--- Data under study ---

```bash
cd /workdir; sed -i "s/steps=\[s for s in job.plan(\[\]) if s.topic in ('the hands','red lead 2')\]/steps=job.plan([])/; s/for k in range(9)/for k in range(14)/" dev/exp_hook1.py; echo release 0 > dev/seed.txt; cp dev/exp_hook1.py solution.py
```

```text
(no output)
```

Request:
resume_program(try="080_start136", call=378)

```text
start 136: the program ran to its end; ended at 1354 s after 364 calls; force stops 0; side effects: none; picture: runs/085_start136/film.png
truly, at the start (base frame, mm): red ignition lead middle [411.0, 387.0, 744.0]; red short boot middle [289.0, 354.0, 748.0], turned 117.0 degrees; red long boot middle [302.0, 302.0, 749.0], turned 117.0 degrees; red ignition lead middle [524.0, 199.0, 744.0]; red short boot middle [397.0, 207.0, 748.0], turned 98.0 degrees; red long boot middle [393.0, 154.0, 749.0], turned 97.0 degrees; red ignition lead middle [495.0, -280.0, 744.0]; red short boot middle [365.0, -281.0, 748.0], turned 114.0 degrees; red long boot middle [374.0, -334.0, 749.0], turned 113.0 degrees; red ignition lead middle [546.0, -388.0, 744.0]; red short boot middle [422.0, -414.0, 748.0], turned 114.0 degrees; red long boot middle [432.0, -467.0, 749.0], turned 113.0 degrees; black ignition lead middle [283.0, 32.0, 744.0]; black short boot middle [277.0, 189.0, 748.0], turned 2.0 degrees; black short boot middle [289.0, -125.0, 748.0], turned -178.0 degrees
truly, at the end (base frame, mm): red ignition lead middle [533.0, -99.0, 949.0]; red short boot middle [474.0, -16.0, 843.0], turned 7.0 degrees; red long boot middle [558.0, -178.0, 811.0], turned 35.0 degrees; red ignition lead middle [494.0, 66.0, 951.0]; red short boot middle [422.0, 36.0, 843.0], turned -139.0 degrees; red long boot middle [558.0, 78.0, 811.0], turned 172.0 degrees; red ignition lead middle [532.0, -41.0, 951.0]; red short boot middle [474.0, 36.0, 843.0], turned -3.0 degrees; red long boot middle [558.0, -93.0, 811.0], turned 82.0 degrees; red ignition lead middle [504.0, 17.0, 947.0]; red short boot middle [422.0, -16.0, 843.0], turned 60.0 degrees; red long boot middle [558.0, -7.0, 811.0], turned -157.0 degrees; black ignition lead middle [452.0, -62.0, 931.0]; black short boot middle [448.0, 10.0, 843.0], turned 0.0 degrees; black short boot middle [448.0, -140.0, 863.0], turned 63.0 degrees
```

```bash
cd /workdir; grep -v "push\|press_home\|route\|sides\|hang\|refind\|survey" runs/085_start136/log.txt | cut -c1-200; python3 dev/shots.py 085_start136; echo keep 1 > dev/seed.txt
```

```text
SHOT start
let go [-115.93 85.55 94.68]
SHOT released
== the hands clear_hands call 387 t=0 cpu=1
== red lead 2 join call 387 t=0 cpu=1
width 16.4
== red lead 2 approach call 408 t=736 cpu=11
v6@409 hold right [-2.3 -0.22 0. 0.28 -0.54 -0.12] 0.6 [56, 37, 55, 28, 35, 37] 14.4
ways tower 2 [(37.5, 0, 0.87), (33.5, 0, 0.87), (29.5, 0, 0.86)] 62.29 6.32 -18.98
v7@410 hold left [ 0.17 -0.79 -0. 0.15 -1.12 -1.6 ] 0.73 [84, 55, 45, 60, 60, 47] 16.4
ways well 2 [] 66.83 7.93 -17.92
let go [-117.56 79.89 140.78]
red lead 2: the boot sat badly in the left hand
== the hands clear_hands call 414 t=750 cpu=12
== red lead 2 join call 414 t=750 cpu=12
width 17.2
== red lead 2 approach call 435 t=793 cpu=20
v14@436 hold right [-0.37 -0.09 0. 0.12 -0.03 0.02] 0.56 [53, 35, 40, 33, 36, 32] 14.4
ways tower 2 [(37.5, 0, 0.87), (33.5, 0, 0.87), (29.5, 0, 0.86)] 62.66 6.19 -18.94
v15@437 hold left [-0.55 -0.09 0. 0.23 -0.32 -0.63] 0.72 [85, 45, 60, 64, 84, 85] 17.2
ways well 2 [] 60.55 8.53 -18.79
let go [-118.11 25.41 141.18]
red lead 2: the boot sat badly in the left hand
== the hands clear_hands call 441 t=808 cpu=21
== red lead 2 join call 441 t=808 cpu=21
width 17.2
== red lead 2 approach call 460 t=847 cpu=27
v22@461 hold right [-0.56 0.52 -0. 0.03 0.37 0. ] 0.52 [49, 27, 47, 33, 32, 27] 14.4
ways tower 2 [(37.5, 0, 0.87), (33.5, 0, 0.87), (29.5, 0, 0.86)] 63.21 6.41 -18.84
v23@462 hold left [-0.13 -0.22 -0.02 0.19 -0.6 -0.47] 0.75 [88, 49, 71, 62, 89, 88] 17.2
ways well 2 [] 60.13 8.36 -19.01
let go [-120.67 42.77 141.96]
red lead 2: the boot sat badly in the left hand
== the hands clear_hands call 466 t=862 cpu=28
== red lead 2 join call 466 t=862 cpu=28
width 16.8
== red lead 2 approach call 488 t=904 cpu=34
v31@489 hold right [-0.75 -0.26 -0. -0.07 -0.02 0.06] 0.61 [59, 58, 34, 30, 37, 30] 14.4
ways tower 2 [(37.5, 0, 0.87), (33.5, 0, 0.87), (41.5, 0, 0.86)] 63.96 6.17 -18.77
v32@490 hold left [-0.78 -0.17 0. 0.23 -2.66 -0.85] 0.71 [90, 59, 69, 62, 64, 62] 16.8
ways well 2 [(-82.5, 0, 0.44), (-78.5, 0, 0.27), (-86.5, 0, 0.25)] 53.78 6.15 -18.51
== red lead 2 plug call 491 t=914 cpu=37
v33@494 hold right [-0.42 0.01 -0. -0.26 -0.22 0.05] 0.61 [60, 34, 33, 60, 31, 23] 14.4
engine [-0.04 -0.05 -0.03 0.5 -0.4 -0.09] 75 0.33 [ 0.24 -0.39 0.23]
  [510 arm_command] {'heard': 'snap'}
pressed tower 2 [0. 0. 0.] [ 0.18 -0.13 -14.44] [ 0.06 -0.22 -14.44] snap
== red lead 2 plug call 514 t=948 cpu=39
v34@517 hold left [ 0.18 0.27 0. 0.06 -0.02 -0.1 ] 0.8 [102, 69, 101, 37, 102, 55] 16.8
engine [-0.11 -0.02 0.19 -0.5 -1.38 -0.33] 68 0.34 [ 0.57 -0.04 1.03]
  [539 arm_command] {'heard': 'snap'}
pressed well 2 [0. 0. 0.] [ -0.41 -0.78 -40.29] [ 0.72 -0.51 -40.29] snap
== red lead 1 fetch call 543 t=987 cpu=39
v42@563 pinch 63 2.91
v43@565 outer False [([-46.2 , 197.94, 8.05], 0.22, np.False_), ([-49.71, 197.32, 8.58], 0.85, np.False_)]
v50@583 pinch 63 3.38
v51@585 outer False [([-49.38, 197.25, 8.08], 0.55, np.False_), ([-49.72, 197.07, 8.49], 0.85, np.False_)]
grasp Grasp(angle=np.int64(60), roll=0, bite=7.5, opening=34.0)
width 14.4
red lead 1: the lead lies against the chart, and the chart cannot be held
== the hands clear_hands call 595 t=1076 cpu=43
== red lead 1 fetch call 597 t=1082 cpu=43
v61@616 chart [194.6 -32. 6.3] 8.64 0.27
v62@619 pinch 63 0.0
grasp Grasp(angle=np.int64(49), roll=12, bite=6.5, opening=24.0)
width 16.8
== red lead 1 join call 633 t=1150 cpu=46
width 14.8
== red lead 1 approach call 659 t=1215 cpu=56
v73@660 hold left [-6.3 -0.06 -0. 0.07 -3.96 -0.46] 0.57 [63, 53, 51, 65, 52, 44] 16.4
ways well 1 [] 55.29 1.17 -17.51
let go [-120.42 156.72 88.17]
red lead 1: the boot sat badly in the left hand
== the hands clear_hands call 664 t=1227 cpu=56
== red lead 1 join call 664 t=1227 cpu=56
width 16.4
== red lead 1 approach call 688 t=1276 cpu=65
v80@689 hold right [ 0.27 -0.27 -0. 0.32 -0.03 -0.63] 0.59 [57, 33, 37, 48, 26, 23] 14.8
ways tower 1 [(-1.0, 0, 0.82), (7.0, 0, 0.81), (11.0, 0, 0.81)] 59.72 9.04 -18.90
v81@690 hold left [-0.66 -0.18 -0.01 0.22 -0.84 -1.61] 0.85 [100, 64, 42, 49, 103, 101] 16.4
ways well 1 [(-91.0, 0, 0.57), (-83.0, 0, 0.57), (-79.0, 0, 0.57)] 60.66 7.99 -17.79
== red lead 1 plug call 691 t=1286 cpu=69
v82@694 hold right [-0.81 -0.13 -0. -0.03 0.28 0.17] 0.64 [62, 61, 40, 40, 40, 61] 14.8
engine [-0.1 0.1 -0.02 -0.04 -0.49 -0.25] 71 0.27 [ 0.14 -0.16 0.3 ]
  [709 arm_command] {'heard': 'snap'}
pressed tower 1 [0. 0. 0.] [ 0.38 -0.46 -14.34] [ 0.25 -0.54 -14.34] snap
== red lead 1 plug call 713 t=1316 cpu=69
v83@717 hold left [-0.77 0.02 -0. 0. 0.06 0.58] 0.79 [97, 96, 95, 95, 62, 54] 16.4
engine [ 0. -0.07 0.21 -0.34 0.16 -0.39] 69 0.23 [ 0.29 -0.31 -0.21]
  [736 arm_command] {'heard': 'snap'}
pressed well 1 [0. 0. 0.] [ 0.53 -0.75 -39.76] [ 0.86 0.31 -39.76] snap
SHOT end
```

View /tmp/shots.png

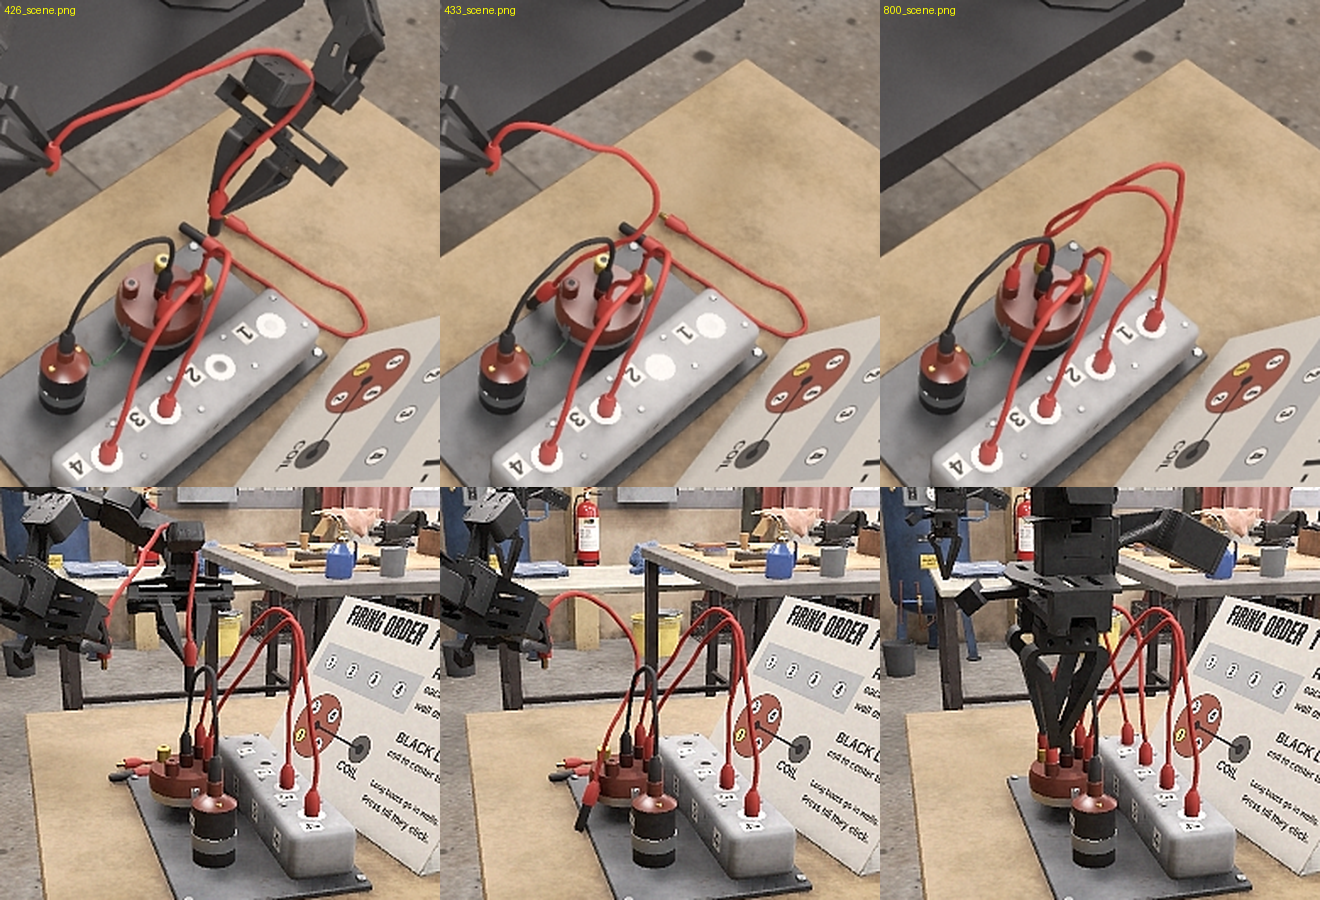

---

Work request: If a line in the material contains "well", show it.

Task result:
ways well 2 [] 66.83 7.93 -17.92
ways well 2 [] 60.55 8.53 -18.79
ways well 2 [] 60.13 8.36 -19.01
ways well 2 [(-82.5, 0, 0.44), (-78.5, 0, 0.27), (-86.5, 0, 0.25)] 53.78 6.15 -18.51
pressed well 2 [0. 0. 0.] [ -0.41 -0.78 -40.29] [ 0.72 -0.51 -40.29] snap
ways well 1 [] 55.29 1.17 -17.51
ways well 1 [(-91.0, 0, 0.57), (-83.0, 0, 0.57), (-79.0, 0, 0.57)] 60.66 7.99 -17.79
pressed well 1 [0. 0. 0.] [ 0.53 -0.75 -39.76] [ 0.86 0.31 -39.76] snap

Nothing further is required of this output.